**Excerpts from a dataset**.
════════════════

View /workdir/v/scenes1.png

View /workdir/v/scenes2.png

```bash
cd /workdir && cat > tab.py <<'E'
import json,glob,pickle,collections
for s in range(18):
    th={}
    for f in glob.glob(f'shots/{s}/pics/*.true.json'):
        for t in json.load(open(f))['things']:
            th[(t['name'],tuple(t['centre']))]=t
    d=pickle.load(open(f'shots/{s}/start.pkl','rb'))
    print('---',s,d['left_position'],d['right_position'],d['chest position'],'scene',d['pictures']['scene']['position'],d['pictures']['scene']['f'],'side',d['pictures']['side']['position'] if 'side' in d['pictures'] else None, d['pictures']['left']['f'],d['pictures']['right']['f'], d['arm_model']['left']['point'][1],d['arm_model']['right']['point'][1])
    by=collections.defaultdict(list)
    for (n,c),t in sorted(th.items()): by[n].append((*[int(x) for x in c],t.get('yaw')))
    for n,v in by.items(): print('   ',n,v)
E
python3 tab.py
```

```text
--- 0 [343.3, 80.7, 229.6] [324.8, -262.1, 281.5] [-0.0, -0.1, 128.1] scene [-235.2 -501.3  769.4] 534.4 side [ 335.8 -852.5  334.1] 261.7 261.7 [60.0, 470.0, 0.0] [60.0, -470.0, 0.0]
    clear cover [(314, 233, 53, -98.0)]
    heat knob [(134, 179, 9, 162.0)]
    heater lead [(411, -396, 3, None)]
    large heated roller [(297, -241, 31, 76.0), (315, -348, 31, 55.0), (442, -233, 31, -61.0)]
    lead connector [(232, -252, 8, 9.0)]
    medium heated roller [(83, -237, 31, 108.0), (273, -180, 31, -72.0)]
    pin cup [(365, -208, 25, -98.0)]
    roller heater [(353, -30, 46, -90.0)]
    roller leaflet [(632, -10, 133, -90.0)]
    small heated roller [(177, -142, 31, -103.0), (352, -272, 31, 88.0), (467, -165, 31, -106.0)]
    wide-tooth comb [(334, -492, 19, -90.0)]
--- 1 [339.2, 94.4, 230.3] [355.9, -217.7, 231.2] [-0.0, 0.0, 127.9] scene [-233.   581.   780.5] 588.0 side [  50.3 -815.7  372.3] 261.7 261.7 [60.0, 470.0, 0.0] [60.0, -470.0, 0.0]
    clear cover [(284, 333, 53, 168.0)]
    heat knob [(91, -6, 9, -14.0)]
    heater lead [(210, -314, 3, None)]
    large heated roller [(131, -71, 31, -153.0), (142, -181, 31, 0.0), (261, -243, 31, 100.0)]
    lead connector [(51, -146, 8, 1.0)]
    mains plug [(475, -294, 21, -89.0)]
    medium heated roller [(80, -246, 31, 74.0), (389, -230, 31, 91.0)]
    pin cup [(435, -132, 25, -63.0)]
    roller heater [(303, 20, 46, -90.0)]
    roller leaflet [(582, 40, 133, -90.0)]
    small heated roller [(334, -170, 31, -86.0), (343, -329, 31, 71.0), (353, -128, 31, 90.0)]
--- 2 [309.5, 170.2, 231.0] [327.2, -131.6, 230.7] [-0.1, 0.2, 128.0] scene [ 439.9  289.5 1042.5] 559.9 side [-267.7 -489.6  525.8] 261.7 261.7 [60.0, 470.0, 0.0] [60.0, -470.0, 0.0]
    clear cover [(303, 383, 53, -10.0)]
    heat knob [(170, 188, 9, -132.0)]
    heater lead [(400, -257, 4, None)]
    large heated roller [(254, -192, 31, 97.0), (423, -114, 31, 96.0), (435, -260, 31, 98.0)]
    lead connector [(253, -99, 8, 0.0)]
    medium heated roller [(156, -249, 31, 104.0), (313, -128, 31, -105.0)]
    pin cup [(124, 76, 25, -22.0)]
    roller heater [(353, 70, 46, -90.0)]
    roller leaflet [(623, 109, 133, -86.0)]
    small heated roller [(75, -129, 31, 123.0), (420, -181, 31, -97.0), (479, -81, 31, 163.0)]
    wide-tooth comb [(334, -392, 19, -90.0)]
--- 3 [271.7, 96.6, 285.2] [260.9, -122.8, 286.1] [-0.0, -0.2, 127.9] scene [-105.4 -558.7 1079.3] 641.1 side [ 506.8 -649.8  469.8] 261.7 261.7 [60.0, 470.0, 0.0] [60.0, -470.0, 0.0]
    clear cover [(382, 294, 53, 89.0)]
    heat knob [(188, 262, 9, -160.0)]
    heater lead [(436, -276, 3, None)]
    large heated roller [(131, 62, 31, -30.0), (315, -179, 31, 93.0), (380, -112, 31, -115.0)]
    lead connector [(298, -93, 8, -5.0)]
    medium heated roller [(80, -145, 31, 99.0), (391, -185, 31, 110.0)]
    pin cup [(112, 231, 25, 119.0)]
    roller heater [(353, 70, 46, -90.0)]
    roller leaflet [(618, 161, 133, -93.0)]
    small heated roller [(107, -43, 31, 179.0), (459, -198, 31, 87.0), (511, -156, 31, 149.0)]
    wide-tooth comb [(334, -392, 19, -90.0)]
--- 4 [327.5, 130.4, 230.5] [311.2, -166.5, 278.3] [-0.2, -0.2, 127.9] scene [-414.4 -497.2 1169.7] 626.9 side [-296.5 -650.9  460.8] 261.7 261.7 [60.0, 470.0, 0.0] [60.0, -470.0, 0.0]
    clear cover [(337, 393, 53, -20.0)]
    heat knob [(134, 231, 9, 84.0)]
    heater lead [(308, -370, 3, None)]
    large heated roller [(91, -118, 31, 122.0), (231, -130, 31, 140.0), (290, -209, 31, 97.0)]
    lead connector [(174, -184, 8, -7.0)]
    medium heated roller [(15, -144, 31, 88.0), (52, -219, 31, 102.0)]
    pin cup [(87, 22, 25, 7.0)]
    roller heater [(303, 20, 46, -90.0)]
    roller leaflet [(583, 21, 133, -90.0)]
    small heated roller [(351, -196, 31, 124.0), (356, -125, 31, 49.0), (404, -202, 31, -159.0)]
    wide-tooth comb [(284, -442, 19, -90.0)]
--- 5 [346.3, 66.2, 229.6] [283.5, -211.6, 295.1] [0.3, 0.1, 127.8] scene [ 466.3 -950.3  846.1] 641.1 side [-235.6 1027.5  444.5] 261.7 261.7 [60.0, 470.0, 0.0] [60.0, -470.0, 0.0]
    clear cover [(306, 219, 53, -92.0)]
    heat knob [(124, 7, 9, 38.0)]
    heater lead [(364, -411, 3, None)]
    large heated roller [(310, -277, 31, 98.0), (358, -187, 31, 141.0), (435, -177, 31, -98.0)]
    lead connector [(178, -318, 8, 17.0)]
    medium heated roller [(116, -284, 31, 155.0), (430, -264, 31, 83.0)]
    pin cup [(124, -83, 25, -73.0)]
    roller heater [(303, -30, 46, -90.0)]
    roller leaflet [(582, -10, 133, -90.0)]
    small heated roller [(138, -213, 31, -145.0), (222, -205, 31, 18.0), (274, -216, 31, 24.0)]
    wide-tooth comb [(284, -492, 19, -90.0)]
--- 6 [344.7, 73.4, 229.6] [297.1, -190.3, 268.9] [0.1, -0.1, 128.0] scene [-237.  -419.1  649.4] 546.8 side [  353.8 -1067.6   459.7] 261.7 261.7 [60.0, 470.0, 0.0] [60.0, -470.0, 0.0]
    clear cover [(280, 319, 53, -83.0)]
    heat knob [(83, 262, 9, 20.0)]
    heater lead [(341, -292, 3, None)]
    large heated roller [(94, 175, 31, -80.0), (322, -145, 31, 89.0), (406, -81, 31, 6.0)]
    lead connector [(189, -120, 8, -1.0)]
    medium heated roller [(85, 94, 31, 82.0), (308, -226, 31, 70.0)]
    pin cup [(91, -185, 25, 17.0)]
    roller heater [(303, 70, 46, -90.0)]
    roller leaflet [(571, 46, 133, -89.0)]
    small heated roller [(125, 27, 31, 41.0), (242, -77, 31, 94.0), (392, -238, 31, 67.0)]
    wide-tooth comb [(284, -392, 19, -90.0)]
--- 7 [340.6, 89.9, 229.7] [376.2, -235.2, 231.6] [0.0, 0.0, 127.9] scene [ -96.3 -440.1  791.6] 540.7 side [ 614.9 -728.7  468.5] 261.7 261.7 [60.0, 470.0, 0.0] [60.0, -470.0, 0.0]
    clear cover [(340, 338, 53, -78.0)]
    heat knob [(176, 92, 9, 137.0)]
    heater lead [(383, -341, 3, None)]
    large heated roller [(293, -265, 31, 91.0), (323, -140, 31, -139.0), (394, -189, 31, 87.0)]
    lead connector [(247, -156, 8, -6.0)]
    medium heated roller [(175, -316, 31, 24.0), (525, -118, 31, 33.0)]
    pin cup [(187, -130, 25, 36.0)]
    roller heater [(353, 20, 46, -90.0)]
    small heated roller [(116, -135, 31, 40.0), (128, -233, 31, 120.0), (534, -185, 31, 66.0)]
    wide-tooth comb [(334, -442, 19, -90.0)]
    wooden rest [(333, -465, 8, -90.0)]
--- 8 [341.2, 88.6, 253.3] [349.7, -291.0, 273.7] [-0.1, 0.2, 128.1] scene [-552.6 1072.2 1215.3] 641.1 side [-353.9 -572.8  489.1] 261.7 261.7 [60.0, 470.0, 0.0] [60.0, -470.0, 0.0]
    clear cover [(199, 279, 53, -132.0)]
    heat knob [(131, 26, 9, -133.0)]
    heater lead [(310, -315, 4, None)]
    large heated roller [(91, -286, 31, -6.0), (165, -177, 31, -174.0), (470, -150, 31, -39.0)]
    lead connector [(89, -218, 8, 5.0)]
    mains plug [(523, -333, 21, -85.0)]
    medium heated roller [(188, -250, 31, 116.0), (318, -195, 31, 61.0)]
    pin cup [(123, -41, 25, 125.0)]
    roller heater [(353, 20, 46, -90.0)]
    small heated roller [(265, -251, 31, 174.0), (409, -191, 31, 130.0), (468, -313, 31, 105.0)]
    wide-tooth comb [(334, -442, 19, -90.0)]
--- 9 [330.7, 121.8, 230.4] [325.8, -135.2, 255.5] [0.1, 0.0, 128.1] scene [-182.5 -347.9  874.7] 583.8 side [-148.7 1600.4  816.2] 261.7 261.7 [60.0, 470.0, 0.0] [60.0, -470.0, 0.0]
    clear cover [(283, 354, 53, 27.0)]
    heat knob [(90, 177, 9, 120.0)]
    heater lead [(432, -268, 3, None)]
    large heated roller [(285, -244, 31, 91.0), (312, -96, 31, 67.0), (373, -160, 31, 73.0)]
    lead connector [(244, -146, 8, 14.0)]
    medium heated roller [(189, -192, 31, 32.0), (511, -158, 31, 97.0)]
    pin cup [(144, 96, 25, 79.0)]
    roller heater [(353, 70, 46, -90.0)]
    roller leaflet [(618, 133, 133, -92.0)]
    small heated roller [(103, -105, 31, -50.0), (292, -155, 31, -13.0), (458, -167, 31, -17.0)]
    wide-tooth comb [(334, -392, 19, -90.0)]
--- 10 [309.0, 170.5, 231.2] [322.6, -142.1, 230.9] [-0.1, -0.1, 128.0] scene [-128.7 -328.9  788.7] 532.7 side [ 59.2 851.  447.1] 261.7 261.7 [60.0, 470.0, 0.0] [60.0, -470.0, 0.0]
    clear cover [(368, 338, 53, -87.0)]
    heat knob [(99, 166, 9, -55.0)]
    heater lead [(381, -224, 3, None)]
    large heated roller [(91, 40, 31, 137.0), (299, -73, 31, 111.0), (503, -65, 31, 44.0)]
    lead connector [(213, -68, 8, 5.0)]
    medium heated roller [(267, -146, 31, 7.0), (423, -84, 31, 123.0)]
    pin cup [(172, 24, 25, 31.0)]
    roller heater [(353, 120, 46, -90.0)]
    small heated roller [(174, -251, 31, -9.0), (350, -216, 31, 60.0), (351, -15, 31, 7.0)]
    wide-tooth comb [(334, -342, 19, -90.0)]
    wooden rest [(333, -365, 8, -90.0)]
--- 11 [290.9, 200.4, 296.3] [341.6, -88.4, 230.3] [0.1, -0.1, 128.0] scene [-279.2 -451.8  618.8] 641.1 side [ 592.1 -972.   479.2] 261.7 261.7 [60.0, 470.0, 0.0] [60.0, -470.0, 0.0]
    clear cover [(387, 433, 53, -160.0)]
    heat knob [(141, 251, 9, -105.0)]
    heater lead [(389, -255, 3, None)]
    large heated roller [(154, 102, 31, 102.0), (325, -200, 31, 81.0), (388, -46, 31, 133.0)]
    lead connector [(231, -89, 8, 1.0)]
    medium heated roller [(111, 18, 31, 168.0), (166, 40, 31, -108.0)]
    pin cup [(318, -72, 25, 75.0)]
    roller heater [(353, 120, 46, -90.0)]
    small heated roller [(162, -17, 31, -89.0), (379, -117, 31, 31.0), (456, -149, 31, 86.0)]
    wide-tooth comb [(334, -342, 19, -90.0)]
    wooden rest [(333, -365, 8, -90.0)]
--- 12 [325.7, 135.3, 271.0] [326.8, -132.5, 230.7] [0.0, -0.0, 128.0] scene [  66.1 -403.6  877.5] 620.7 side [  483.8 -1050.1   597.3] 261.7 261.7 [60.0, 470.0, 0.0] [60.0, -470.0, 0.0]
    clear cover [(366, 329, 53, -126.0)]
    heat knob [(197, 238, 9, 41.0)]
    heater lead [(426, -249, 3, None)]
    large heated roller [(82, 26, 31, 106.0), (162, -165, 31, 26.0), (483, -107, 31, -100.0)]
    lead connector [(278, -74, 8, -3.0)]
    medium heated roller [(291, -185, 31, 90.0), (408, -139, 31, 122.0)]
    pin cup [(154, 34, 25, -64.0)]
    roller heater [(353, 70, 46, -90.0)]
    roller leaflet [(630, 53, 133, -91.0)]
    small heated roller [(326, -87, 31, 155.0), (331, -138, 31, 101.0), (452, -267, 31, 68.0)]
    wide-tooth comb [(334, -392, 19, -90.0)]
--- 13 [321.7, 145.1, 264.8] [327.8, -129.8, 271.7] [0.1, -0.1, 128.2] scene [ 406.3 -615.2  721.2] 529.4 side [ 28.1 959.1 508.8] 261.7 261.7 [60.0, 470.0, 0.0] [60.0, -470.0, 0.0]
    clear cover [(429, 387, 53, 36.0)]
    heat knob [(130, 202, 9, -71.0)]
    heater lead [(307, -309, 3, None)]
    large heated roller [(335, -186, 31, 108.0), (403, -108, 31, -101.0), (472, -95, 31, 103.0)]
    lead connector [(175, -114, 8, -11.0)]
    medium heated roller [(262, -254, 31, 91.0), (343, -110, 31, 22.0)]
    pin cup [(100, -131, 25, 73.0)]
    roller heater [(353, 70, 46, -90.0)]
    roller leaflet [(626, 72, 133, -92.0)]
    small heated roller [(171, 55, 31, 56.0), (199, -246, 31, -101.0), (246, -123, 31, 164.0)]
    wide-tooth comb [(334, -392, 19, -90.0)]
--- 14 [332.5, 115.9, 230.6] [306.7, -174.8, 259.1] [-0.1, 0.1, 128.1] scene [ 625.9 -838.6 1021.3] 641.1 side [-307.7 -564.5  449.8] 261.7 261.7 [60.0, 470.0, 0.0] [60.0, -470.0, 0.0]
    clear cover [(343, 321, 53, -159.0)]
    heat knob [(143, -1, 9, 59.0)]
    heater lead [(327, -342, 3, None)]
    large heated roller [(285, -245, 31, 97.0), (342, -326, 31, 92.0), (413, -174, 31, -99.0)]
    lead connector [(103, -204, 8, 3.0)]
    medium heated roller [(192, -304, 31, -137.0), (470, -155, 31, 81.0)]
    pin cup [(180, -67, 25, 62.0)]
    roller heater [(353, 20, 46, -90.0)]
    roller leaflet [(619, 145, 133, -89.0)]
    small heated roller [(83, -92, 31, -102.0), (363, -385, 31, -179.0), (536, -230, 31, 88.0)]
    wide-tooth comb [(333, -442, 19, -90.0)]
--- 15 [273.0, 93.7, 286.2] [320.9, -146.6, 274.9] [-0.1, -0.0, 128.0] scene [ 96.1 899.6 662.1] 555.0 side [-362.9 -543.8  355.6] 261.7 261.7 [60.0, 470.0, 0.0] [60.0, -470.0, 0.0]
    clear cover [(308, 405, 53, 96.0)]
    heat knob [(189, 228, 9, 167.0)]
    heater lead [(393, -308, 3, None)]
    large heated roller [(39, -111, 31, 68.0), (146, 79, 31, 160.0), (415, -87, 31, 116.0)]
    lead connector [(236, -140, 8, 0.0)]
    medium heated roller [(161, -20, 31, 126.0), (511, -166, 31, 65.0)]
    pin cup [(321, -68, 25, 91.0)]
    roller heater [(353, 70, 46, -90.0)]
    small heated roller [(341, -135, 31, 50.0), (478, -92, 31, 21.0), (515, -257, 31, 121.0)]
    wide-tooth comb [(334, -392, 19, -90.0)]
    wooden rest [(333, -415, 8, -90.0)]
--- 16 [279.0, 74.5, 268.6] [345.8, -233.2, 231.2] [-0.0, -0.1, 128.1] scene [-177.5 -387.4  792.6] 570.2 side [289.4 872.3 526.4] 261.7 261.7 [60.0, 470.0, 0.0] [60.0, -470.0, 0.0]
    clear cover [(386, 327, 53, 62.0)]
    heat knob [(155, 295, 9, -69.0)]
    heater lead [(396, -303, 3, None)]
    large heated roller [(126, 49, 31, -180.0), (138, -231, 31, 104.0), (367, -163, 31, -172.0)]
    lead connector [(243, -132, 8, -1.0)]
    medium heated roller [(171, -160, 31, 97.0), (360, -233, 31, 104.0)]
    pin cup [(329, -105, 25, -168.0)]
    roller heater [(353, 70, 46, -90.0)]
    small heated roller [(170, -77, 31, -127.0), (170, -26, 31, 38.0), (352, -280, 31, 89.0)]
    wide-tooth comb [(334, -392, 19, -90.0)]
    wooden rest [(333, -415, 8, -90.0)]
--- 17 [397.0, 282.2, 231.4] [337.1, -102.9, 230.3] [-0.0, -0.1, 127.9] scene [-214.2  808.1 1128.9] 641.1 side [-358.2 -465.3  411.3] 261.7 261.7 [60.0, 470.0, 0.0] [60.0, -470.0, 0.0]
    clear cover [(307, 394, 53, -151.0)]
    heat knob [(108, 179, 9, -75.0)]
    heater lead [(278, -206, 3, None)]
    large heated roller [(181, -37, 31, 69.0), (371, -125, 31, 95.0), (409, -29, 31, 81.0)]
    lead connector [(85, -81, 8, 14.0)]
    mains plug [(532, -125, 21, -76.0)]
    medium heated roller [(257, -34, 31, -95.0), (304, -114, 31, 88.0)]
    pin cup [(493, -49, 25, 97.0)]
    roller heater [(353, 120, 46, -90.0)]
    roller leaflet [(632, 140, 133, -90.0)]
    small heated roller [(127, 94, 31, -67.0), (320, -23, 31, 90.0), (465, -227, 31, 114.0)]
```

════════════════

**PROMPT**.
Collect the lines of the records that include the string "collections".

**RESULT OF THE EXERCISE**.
import json,glob,pickle,collections
    by=collections.defaultdict(list)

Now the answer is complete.